RyanT#5929: the latter, I did some work with graph signal processing in college but I haven't seen too much of it used in DL since
chilli#5665: hmm, sounds like graph classification
StellaAthena#3530: You can pretty much treat this as a classification problem though |
chilli#5665: chebnets is a good one
chilli#5665: yeah, I mean, depending on the task you might be able to get GNNs to work well
chilli#5665: mm, I think a good heuristic for whether GNNs will perform well is
chilli#5665: "Can you do pretty well by processing each node independently and summing the results"
chilli#5665: or perhaps, can you do pretty well by processing local regions of the graph independently and averaging the results
StellaAthena#3530: The other kind of task I’m interested in is “given a large graph, some of the nodes do not belong. Can you identify which *nodes* they are?”
chilli#5665: hmm, that can be framed as node classification
chilli#5665: but once again, it really depends on the type of behavior you're running into
chilli#5665: if the task is homophilous (i.e. an edge between two nodes implies that they are likely to have the same class), then GNNs could perform well
chilli#5665: so, an example of a task where GNNs would probably not perform well is "if your graph has 5 triangles, it's class A. otherwise it's class B"

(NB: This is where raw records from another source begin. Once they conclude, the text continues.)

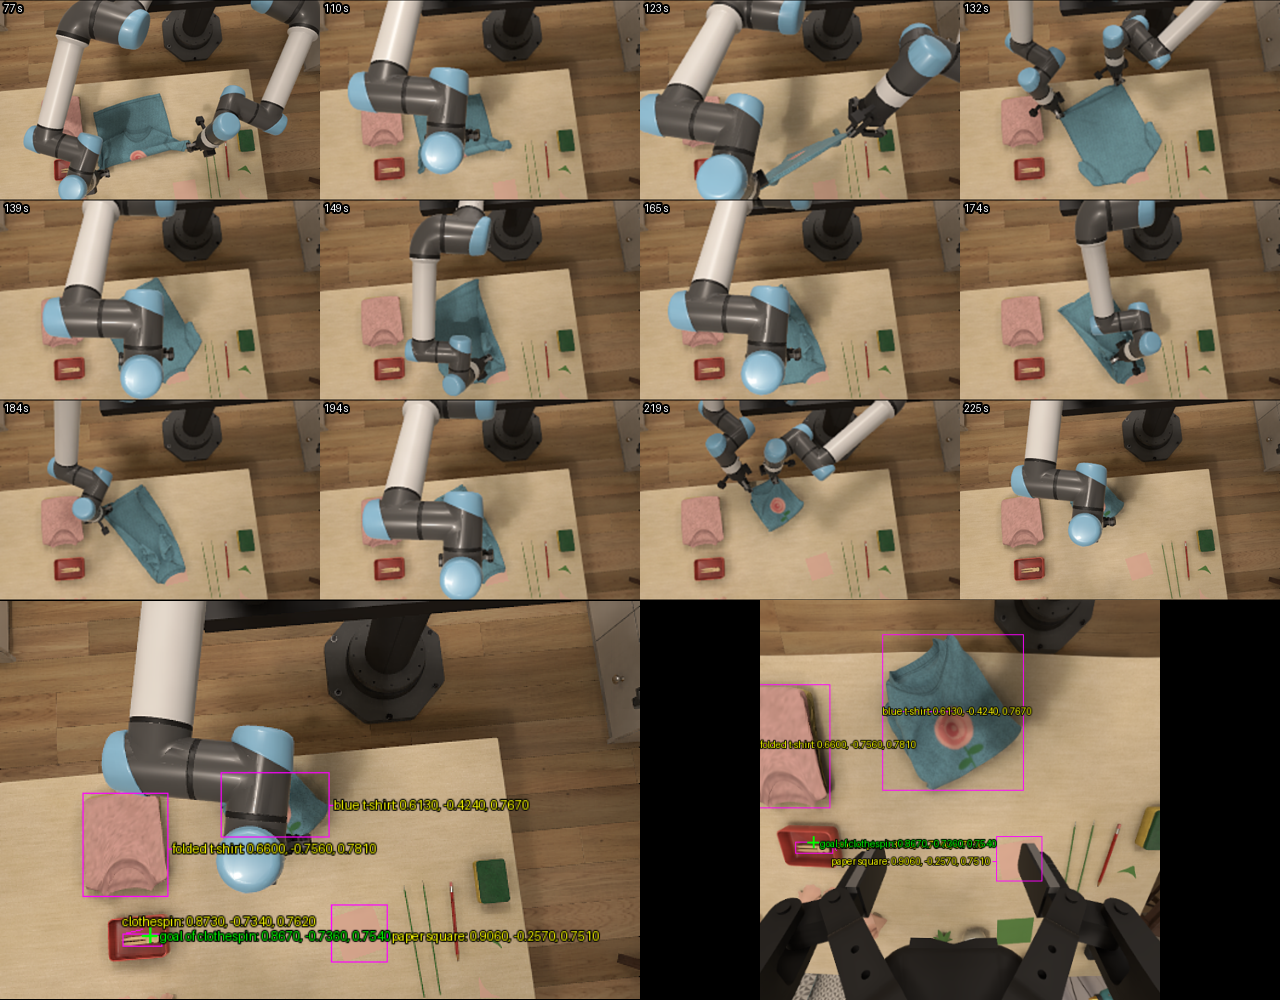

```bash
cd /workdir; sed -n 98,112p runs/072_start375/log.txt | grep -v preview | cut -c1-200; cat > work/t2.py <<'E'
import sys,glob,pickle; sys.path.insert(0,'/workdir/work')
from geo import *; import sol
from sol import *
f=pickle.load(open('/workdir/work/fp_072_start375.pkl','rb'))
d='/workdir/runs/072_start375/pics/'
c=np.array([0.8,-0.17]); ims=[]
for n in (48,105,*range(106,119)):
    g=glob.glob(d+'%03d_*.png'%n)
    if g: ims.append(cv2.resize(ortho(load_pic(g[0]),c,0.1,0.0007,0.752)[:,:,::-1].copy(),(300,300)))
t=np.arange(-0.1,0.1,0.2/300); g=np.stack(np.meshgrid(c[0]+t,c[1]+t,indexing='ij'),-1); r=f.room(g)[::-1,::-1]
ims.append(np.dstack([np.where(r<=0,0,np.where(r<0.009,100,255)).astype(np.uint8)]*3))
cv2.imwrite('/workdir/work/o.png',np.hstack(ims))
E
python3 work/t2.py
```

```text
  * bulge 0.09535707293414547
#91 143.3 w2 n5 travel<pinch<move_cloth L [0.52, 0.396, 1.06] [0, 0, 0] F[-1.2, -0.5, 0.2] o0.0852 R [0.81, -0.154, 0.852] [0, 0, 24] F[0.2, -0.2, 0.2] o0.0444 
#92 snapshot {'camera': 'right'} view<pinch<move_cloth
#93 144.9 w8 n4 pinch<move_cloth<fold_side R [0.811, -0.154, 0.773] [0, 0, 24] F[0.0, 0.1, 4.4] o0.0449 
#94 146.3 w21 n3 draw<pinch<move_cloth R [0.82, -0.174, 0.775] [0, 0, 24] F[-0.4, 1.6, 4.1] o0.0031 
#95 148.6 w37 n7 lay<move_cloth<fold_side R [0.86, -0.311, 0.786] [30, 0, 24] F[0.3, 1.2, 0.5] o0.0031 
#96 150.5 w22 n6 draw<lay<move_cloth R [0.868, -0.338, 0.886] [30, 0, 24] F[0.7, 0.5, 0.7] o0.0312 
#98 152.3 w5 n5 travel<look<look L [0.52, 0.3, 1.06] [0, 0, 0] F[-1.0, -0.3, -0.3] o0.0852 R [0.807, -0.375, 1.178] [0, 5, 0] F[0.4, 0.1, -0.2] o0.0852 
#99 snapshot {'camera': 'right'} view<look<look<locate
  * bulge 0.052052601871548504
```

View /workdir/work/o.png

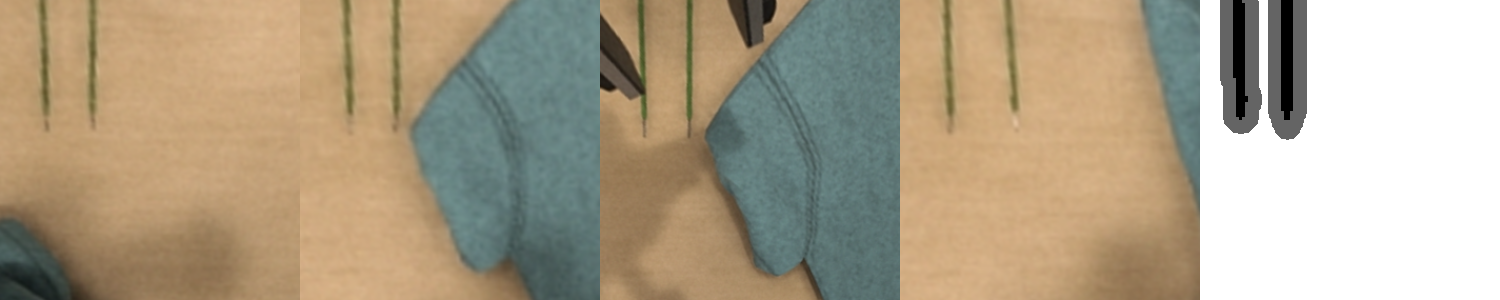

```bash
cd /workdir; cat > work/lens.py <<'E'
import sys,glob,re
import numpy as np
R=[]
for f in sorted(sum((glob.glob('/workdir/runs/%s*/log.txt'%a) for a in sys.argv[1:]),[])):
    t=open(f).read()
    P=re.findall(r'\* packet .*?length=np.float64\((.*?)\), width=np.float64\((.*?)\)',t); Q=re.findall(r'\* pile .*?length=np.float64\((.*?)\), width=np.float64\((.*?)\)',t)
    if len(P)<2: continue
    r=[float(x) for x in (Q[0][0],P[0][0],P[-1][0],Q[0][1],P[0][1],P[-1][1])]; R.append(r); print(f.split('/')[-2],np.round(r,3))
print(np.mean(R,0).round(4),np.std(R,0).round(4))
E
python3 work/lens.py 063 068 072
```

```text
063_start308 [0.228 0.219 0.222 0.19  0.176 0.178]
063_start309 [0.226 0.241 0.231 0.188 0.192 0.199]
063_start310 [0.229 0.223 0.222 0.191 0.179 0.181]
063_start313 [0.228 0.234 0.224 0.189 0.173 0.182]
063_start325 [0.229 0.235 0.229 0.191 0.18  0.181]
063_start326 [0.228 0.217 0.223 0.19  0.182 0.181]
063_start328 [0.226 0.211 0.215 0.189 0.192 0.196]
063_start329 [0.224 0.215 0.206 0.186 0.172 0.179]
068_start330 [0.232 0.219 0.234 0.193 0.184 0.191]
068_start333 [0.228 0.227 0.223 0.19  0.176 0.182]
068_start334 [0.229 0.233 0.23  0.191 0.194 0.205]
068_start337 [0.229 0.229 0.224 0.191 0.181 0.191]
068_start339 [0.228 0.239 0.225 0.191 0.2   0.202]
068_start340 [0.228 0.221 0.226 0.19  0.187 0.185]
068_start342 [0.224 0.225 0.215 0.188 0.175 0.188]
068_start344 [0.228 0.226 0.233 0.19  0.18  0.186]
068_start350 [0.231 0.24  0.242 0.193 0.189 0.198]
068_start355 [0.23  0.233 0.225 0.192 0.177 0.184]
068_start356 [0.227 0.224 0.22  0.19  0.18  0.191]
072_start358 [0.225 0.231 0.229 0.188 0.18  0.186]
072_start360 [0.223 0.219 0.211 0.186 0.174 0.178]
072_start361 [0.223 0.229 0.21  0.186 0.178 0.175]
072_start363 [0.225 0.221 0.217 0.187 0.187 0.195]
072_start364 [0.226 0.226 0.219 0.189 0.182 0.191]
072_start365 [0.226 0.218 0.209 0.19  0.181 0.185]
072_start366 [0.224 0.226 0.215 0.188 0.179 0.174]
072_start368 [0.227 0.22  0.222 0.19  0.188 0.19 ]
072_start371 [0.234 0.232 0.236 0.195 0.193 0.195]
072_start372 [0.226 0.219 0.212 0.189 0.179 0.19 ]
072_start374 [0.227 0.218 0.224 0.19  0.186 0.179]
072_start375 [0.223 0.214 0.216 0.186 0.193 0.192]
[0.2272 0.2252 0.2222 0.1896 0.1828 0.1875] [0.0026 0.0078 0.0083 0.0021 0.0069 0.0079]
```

andyljones#7746: sorry, i think it's kosher for me to say 'it exists' and it's largely orthogonal to my work, but not much more. he'll hopefully have it out Soon^TM
andyljones#7746: *conference submission draft
deadline got pushed back a week because academics
spirit-from-germany#1488: Have you noticed this? https://cdn.discordapp.com/attachments/729741769738158194/830922013358948362/unknown.png
EricHallahan#1051: Who?
spirit-from-germany#1488: https://cdn.discordapp.com/attachments/729741769738158194/830922133294415872/unknown.png
spirit-from-germany#1488: I just heard it on the Py-Torch-Dall-e server
spirit-from-germany#1488: https://github.com/lucidrains/DALLE-pytorch/pull/183
EricHallahan#1051: Who are you talking to? |
EricHallahan#1051: Sparse attention works in NeoX, it has been integrated in to DeeperSpeed already.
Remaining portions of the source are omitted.